Gregorio de Nissa Tematica da Criação

Maria Candida Monteiro Pacheco — S. Gregório de Nissa

Muitas notas foram retiradas para facilitar a leitura na Internet
A temática da criação

A temática da criaçãoDeus e a obra criada: unidade-multiplicidade, espírito-matéria, eternidade-tempo — Transcendência e imanência — a criação en arche e a criação dos seis dias — o conceito de criação virtual.

Na sua reflexão antropológica, S. Gregório de Nissa parece encontrar a cada passo a manifestação profunda do mistério do ser. Os grandes temas gregos do uno e do múltiplo, do ser e do devir, da eternidade e do tempo, manifestam-se a nível cosmológico e interiorizam-se numa antropologia.

No pensamento do autor é clara a integração do homem no mundo (NA: A palavra mundo tem, neste capítulo, o sentido da criação visível correspondente ao uso do termo kosmos em S. Gregório).
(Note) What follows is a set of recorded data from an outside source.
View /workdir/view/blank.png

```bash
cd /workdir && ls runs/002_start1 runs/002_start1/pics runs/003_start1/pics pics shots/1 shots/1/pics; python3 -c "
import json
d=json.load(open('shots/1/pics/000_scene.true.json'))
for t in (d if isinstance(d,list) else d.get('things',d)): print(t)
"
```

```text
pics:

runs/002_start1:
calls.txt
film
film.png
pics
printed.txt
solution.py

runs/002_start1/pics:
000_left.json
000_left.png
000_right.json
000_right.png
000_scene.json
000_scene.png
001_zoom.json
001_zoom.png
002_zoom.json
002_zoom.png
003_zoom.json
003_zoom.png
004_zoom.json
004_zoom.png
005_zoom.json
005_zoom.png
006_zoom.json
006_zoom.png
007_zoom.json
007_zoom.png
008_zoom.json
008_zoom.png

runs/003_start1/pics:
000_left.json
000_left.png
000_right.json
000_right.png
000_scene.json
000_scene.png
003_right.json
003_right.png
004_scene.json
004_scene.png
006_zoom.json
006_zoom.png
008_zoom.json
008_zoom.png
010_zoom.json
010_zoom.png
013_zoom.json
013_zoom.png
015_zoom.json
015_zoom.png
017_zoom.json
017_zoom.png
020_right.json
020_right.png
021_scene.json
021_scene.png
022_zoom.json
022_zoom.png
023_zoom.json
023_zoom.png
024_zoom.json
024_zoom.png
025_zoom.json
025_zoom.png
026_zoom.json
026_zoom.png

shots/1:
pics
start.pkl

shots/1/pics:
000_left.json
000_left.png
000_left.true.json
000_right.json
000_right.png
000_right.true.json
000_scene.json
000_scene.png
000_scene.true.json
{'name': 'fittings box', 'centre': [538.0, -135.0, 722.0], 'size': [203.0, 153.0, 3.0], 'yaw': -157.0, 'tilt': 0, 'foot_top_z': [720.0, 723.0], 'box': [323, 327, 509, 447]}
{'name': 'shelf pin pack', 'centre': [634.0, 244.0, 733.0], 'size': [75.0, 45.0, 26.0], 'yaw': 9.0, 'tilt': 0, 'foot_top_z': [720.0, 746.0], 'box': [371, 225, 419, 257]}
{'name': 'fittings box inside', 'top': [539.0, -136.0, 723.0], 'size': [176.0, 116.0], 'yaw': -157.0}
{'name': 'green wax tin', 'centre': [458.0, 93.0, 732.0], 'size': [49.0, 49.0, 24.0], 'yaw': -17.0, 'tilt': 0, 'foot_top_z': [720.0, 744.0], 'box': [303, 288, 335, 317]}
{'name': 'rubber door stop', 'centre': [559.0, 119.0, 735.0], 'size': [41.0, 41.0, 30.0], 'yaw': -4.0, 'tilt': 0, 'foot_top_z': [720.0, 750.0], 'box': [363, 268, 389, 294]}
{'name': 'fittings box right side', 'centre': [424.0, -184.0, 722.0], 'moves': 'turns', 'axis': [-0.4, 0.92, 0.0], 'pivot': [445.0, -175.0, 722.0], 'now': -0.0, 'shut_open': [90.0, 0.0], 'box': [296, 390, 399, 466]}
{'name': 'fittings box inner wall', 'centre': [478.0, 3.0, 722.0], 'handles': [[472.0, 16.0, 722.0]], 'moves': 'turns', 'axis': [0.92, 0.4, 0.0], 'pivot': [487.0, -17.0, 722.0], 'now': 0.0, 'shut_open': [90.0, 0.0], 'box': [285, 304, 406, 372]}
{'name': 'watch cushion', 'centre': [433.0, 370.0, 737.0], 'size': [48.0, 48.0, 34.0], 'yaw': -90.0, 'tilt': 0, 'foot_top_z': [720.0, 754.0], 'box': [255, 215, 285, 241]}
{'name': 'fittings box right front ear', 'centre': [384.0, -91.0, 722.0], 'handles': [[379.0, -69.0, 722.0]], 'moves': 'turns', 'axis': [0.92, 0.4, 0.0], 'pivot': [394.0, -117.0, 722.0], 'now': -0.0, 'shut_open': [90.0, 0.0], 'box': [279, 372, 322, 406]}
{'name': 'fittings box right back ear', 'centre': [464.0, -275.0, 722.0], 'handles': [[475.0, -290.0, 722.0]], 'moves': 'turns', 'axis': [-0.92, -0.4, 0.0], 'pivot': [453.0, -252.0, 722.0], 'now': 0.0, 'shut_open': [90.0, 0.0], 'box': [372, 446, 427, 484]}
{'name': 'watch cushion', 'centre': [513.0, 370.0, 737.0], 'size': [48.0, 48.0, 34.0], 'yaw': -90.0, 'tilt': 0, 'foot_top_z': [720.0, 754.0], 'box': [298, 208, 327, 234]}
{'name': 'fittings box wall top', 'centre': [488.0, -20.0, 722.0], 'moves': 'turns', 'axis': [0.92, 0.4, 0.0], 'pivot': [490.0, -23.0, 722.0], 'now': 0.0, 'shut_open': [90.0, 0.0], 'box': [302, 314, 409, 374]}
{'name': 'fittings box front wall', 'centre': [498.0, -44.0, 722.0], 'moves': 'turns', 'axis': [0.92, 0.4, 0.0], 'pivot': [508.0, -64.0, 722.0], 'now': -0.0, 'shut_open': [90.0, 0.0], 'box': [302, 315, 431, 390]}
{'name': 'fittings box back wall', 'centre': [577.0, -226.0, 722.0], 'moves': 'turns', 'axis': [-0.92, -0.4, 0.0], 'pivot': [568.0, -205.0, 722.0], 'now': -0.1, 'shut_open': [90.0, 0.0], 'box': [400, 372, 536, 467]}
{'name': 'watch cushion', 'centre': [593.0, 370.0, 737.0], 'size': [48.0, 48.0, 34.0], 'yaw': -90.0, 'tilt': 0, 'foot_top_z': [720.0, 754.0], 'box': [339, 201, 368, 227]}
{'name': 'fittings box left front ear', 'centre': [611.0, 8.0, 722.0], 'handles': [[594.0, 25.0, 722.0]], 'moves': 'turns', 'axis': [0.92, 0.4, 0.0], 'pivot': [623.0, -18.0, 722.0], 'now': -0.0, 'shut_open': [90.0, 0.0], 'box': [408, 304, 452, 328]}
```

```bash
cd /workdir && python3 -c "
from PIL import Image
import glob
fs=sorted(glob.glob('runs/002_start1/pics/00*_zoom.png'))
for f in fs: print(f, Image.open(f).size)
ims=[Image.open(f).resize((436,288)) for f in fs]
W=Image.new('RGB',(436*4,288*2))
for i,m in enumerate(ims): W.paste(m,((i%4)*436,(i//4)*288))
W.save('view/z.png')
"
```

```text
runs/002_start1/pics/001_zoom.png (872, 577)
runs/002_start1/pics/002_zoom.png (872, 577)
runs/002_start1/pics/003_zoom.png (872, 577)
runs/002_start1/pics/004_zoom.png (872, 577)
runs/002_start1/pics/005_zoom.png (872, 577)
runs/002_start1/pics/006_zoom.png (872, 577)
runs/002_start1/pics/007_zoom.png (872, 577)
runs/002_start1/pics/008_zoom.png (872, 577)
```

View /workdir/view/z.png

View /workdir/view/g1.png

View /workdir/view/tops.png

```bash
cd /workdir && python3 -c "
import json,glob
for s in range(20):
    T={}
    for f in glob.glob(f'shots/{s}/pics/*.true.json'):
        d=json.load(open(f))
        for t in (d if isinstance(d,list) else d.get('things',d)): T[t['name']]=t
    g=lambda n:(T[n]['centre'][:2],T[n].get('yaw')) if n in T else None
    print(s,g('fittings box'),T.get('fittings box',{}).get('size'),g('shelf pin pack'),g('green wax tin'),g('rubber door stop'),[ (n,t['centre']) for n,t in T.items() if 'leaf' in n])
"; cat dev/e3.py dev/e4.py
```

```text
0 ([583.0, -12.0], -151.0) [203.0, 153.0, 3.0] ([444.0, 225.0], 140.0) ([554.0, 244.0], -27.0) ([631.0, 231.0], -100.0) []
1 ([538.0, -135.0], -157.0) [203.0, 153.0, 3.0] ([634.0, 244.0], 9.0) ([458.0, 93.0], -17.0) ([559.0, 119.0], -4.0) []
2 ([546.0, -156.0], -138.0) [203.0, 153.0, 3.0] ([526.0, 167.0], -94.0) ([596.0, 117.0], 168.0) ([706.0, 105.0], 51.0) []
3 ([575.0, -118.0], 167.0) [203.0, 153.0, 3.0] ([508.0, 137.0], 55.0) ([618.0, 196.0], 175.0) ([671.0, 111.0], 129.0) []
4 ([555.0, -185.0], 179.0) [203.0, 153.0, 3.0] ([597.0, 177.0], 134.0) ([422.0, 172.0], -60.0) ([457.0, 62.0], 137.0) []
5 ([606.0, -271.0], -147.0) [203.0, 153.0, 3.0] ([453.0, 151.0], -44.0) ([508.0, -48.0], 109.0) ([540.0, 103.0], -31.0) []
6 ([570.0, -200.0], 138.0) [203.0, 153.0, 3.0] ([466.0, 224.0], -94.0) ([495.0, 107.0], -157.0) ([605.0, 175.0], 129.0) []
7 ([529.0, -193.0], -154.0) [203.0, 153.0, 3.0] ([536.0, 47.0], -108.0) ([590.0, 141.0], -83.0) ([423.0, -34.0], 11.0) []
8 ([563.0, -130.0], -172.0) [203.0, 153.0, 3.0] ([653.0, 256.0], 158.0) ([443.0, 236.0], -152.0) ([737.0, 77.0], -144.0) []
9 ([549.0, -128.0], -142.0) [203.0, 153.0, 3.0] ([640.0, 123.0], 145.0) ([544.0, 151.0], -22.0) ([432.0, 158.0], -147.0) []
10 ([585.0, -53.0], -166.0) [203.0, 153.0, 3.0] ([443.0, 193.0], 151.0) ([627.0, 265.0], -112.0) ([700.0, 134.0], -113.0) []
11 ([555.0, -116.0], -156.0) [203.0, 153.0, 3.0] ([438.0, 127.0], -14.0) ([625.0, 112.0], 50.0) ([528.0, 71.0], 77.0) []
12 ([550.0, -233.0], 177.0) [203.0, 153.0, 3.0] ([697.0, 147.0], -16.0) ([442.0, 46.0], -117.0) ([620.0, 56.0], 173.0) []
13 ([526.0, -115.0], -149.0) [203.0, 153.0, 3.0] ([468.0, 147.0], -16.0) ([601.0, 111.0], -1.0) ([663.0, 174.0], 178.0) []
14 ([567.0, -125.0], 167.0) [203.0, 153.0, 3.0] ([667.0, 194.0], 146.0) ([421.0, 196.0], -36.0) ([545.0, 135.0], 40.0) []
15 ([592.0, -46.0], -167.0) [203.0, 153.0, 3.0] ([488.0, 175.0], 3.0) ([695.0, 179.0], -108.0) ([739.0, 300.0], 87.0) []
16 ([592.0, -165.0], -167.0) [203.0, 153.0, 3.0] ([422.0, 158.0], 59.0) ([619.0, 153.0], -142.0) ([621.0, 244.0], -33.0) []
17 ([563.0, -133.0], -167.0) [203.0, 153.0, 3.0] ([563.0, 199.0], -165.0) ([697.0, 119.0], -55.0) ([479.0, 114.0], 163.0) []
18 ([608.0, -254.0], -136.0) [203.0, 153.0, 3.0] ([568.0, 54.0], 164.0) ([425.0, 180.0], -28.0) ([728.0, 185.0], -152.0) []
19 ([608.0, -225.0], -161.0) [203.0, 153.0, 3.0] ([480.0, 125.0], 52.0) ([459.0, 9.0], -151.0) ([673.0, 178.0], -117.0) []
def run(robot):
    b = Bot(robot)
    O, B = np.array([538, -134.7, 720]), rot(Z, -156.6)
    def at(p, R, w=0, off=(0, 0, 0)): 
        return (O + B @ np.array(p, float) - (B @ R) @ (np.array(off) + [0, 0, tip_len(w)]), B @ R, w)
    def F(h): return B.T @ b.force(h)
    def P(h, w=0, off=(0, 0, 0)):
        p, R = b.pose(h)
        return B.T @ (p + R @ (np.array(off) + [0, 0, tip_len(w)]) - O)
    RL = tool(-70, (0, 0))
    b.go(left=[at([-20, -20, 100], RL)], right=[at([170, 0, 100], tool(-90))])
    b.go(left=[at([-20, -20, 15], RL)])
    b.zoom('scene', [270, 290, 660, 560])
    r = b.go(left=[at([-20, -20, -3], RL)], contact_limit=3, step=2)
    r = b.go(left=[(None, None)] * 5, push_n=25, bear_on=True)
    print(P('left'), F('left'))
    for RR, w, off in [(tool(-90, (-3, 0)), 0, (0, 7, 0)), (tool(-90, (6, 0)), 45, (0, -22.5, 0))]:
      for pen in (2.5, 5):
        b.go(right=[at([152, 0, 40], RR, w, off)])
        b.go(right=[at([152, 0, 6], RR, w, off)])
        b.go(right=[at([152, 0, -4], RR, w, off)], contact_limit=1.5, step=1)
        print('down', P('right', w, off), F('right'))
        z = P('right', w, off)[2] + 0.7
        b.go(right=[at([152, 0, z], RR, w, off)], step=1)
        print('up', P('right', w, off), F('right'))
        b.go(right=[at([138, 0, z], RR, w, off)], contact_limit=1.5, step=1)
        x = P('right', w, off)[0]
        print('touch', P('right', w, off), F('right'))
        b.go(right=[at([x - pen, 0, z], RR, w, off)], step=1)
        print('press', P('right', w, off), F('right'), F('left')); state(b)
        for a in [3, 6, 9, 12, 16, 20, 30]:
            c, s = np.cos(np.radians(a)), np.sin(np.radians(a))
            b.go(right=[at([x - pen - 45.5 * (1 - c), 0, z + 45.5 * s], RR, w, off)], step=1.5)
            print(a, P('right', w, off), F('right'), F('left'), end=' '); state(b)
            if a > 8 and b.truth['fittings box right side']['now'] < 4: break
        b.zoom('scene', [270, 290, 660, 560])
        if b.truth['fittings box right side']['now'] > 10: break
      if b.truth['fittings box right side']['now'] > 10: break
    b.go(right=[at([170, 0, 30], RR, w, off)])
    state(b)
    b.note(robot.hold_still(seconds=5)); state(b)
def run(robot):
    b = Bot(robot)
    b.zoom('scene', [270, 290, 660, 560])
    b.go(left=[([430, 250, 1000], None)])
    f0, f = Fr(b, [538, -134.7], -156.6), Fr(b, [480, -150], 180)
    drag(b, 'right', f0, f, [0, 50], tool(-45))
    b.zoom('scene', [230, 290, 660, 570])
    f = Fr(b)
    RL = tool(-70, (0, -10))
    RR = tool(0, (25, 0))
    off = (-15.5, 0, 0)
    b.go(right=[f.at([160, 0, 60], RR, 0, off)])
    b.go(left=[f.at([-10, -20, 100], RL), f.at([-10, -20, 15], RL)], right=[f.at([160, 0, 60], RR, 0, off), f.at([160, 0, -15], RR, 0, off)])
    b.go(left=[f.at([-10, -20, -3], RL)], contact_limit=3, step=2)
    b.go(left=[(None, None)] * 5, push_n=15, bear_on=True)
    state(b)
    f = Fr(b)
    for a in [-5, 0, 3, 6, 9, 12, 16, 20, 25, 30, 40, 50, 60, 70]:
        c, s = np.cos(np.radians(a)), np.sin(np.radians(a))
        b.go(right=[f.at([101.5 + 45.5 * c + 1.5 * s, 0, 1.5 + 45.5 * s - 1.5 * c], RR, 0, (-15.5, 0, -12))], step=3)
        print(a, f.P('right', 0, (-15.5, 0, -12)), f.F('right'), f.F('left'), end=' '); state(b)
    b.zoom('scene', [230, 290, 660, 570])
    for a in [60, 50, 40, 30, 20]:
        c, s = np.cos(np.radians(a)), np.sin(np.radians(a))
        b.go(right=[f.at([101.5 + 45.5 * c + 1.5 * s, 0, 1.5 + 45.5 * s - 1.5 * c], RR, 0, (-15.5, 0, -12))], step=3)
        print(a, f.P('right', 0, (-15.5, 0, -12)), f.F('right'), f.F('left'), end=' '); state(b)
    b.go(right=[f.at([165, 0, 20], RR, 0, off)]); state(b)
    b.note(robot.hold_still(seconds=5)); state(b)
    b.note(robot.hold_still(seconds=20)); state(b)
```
Enraizado no concreto, definido ontologicamente também pela sua realidade material, não surge desligado do sensível ou nele irrompendo por uma queda ou uma degradação, mas antes como resultado do aperfeiçoamento da matéria, destinado a dominar o mundo e a unificá-lo, ocupando pela sua razão, e, sobretudo, pela sua liberdade, uma posição única, porque confiante com a natureza do Criador.

Assim, em S. Gregório de Nissa, a sensibilidade à beleza, à harmonia cósmica, e a acentuação do valor do sensível assumem uma relevância particular, a refletir a sua mentalidade grega. O estudo do mundo é o objetivo fundamental de In Hexaëmeron e reaparece com muita frequência na obra do Bispo de Nissa, sempre em relação íntima com a problemática espiritual. Este fato confere um cunho muito próprio ao seu pensamento, impregnando-o de realismo e de objetividade. Desta forma, o ideal que propõe não é mera abstração teórica, mas fundamenta-se num estudo profundo da situação real do homem, a começar pelas suas raízes cósmicas.

Numa visão, aliás grandiosa, o homem é considerado no conjunto da obra criada: ele seria incompreensível sem o mundo, mas o mundo sem o homem estaria incompleto, pela ausência duma presença espiritual.

A antropologia gregoriana aborda destarte uma das grandes problemáticas filosóficas de sempre — as relações homem-mundo —, evidenciando a ambiguidade e a polivalência de alguns binômios que nela estão implícitos: microcosmo-macrocosmo, espírito-matéria, vida-morte, inefabilidade-racionalidade, dinamismo-imobilidade. Por outro lado, a dicotomia homem-mundo é referenciada sempre, na sua contingência recíproca, ao ontos on — terceiro termo que fundamenta e explicita a insuficiência ontológica dos outros dois.

A articulação estrutural do homem e do mundo faz-se através do corpo, no qual se encontram os mesmos elementos fundamentais, sendo por isso verdadeiramente um microcosmo1. Mas o homem não é redutível ao sensível. A sua possibilidade de julgar2 e de agir livremente implica um distanciamento da totalidade englobante que o integra e que não pode, por si só, explicá-lo, pois é ultrapassada por ele. Por isso, Gregório, embora aceite, em certo sentido, a noção de microcosmo, não deixa de a criticar também3.

A relação homem-mundo é, para o nosso autor, um ponto de partida. Seria, por esse motivo, impossível abordar a sua antropologia sem nos debruçarmos sobre a sua noção de mundo, integrando-a numa temática mais vasta: a dicotomia uno-múltiplo, a que corresponde o tema bíblico da criação.

NOTAS:


  1. LAVELLE, Du Temps et de l’Éternité (Paris, 1945), 17, tal como S. Gregório, exigirá para a relação homem-mundo um horizonte absoluto: «Il n’y a plus aucune difficulté à dire que, comme mon corps fait partie du monde, l’opération qui fait être n’est elle-même qu’une participation à cette opération créatrice qui est l’origine commune d’elle-même et de tout ce qui peut être». 

  2. Escreve ALQUIÉ, «Conscience et Nature», in Existence et Nature (Paris, 1962), 37: «Ce qui signifie, révèle et prouve que la Nature n’est pas tout, c’est qu’il y a un être qui peut la mettre en question, la connaître, la deferir, la juger». 

  3. A noção de homem como microcosmo aparece-nos, por exemplo em Cf. Psalm., GNO, V, 30, 25-26; PG, XLIV, 440 C, enquanto em De hominis opificio S. Gregório atribui aos filósofos esse conceito, opondo-lhes a ideia cristã do homem como imagem do Criador e não apenas do universo. Cf. Op., PG, XLIV, 77 D-180 A.